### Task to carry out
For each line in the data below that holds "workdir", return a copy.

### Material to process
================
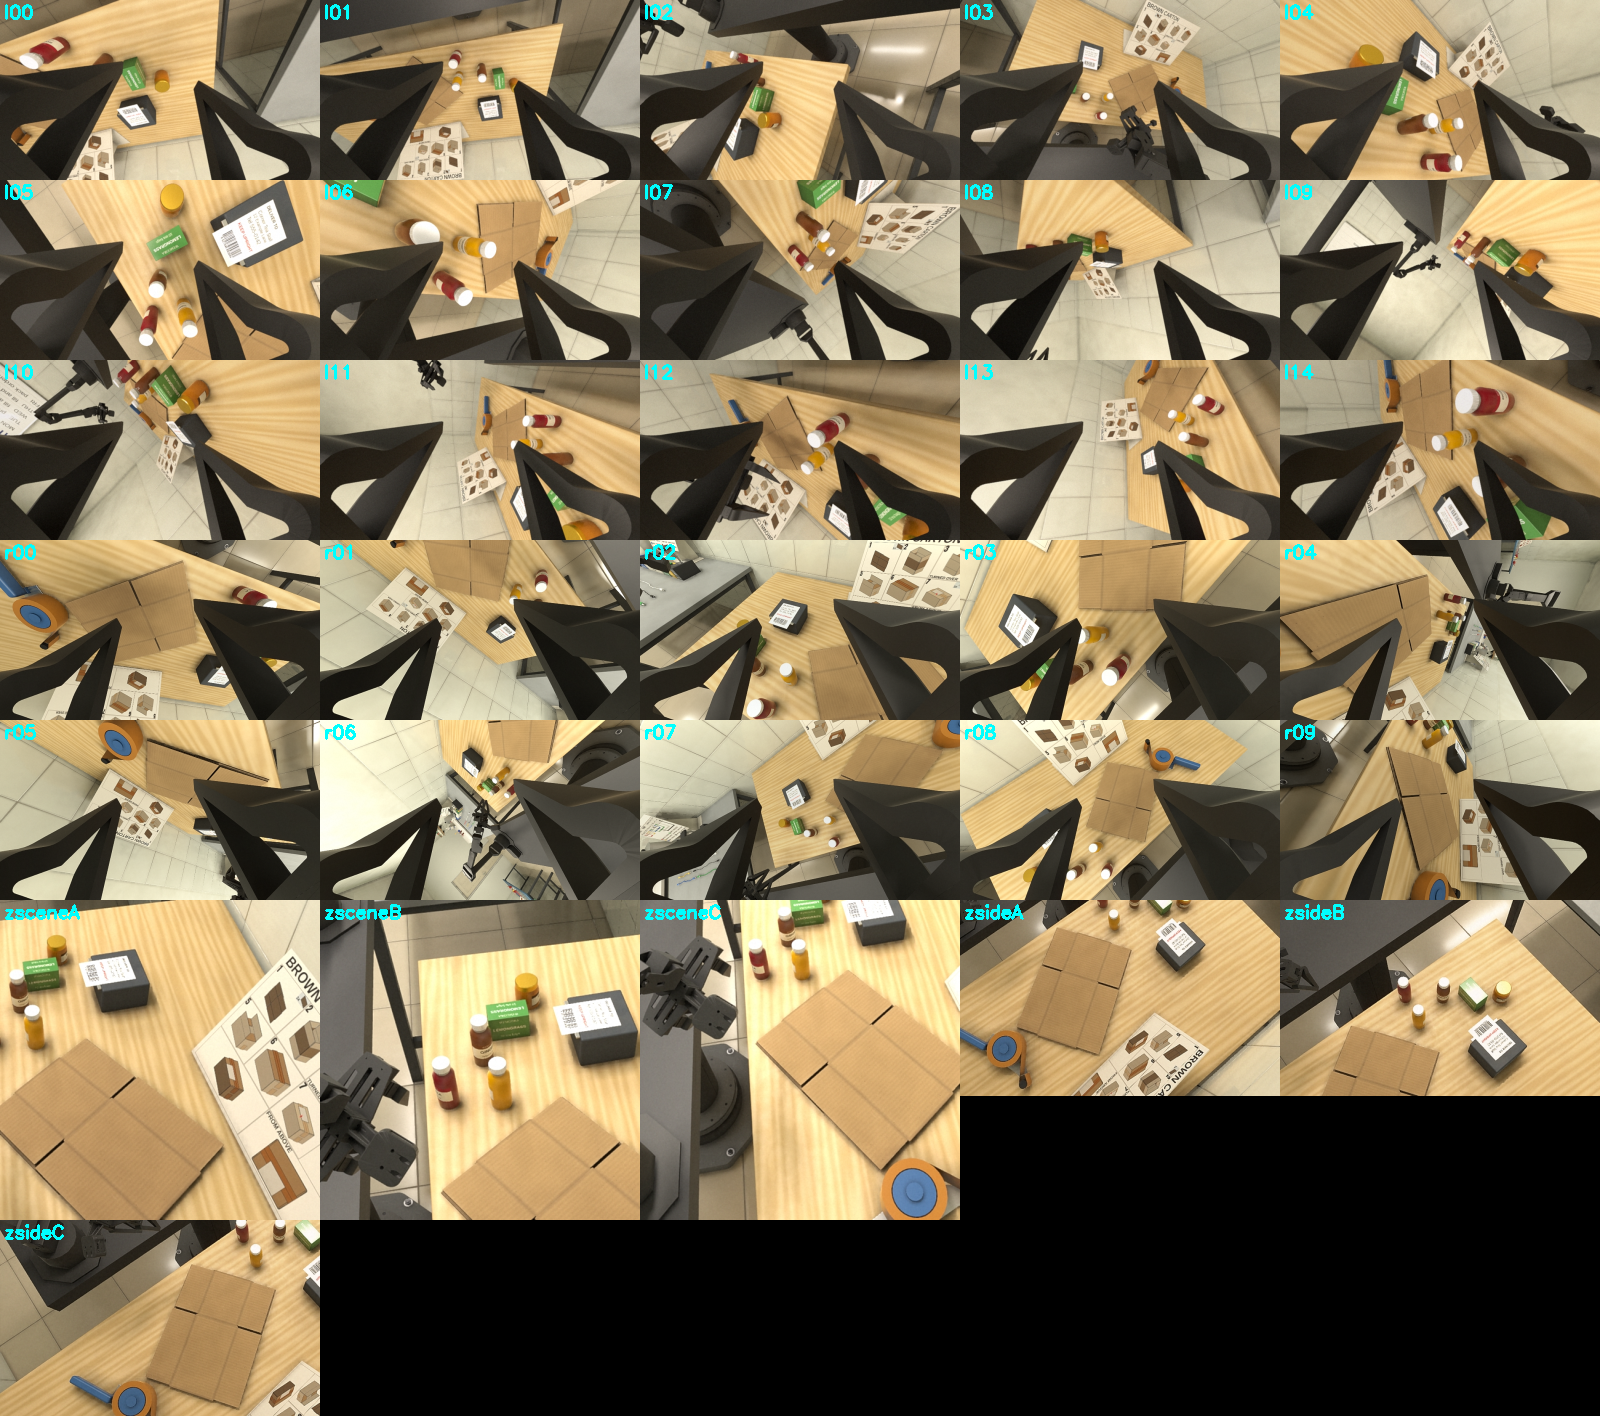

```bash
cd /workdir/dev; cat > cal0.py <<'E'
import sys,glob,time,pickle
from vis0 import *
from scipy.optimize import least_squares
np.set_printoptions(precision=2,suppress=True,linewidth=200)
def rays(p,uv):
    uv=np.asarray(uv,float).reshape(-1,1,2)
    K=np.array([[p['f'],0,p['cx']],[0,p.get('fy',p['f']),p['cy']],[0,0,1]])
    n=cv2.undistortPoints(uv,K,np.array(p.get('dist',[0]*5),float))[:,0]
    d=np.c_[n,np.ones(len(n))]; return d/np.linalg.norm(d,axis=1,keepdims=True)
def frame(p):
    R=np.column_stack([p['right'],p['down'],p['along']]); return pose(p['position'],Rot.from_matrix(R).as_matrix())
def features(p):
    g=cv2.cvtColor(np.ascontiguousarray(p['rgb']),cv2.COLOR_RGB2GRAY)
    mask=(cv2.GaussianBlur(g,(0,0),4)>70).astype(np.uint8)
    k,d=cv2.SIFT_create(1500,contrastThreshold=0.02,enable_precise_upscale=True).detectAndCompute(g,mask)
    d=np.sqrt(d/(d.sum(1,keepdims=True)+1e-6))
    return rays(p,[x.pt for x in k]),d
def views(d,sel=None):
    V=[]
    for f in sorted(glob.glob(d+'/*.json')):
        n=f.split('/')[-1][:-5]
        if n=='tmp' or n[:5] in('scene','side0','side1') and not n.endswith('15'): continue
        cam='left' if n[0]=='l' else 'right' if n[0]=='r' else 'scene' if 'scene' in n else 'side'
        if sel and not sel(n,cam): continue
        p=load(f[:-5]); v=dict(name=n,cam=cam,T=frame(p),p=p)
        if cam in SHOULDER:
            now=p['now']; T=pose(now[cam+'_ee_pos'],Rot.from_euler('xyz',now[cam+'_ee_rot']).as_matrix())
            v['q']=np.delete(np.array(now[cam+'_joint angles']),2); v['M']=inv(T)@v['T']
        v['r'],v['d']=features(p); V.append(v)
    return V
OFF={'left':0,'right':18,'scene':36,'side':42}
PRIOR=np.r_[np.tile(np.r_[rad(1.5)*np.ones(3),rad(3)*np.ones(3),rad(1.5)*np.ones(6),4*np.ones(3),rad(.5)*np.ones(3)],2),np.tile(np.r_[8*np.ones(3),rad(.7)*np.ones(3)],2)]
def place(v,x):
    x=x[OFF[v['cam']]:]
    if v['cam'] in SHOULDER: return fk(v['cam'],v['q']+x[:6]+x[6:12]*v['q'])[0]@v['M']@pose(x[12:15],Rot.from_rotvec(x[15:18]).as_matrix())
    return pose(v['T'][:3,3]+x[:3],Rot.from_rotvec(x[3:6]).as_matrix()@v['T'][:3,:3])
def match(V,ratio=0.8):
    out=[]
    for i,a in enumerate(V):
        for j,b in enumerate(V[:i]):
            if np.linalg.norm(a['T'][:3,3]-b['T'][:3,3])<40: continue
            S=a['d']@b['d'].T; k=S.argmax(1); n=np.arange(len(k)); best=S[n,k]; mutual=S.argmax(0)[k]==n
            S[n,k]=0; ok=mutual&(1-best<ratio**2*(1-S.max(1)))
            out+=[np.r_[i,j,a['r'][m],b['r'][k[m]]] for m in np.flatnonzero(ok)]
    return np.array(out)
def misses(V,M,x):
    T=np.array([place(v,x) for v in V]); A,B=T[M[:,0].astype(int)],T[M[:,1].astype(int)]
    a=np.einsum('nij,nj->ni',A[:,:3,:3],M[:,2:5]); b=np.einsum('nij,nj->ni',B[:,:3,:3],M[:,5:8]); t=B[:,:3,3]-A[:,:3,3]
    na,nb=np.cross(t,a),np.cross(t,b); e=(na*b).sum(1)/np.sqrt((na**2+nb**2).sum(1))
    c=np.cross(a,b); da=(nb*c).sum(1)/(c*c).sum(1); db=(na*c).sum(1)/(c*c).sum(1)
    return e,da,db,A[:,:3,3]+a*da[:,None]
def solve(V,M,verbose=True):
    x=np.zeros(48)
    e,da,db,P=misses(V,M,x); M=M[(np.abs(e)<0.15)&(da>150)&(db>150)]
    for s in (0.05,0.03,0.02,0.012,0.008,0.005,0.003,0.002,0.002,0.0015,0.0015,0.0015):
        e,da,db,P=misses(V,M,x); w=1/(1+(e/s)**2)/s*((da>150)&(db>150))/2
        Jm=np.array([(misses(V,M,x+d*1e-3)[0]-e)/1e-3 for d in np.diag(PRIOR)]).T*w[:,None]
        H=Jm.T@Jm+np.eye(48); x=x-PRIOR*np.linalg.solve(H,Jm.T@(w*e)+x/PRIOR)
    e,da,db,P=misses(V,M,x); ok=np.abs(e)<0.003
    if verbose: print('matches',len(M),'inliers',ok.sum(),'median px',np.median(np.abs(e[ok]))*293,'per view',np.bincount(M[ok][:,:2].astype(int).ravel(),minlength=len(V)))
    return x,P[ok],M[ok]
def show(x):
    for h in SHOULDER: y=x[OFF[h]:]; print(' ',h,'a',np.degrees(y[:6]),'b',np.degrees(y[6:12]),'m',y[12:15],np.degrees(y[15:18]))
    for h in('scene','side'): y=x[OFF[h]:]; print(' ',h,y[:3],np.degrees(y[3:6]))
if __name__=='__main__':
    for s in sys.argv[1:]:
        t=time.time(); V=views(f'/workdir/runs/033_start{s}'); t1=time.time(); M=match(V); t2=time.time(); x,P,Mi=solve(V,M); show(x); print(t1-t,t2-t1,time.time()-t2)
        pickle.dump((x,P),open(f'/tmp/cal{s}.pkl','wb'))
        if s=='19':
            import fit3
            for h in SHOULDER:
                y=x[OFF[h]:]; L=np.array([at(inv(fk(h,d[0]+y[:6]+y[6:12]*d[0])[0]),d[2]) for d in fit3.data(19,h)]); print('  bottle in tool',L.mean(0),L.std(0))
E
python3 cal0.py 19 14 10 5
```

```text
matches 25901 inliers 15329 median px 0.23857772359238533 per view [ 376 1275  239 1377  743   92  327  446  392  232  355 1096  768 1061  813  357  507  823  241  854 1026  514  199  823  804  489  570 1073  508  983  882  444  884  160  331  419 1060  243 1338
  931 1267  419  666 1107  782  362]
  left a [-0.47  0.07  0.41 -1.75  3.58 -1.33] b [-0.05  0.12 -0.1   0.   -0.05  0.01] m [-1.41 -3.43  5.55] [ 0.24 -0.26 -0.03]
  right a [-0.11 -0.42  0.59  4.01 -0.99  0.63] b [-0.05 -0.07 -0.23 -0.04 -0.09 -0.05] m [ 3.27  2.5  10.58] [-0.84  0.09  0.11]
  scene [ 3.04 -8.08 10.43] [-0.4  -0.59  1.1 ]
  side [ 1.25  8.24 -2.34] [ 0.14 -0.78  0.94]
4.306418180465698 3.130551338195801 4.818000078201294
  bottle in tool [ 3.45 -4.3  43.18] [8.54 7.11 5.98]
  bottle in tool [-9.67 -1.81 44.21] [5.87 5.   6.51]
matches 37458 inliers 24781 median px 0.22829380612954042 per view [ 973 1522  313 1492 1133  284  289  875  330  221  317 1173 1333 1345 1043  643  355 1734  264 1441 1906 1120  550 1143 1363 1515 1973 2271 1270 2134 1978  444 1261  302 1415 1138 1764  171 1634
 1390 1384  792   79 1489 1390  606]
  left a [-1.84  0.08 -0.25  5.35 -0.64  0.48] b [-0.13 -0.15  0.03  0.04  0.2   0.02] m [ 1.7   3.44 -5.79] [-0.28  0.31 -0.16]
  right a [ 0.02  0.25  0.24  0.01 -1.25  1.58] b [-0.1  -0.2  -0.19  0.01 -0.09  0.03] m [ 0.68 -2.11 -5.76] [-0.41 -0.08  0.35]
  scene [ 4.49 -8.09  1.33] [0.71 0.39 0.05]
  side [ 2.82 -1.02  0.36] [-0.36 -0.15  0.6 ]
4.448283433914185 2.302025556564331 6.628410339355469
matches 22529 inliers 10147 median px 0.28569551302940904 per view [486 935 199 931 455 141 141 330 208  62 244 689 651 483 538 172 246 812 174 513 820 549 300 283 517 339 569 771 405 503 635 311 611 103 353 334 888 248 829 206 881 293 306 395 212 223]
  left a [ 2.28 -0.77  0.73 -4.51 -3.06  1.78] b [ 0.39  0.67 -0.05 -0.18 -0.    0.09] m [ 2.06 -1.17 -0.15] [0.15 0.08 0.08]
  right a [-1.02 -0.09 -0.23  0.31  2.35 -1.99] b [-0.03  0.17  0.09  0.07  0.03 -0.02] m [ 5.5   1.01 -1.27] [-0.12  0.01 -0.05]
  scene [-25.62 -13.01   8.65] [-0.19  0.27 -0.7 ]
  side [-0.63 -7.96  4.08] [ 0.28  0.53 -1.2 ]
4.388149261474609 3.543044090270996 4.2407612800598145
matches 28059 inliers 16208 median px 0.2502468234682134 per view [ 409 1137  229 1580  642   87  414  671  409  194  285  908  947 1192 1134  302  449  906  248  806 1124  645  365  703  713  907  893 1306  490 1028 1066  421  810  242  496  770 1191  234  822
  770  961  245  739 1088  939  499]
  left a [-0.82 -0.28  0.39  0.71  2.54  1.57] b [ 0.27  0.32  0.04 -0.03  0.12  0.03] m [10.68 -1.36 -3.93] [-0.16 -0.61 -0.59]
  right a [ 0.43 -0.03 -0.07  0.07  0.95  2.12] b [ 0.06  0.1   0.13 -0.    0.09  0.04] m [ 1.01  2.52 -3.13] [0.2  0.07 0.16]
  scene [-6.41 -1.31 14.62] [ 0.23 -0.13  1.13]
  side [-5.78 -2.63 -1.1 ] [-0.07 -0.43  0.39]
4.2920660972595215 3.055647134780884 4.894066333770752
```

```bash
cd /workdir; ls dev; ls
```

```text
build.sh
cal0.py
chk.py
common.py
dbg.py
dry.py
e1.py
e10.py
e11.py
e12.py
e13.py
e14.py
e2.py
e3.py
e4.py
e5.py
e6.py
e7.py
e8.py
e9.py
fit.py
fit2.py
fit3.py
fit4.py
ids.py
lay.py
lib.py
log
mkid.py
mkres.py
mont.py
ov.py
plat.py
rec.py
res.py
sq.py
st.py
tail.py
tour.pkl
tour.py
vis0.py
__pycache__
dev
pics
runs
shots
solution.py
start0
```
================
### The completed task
cd /workdir/dev; cat > cal0.py <<'E'
        t=time.time(); V=views(f'/workdir/runs/033_start{s}'); t1=time.time(); M=match(V); t2=time.time(); x,P,Mi=solve(V,M); show(x); print(t1-t,t2-t1,time.time()-t2)
cd /workdir; ls dev; ls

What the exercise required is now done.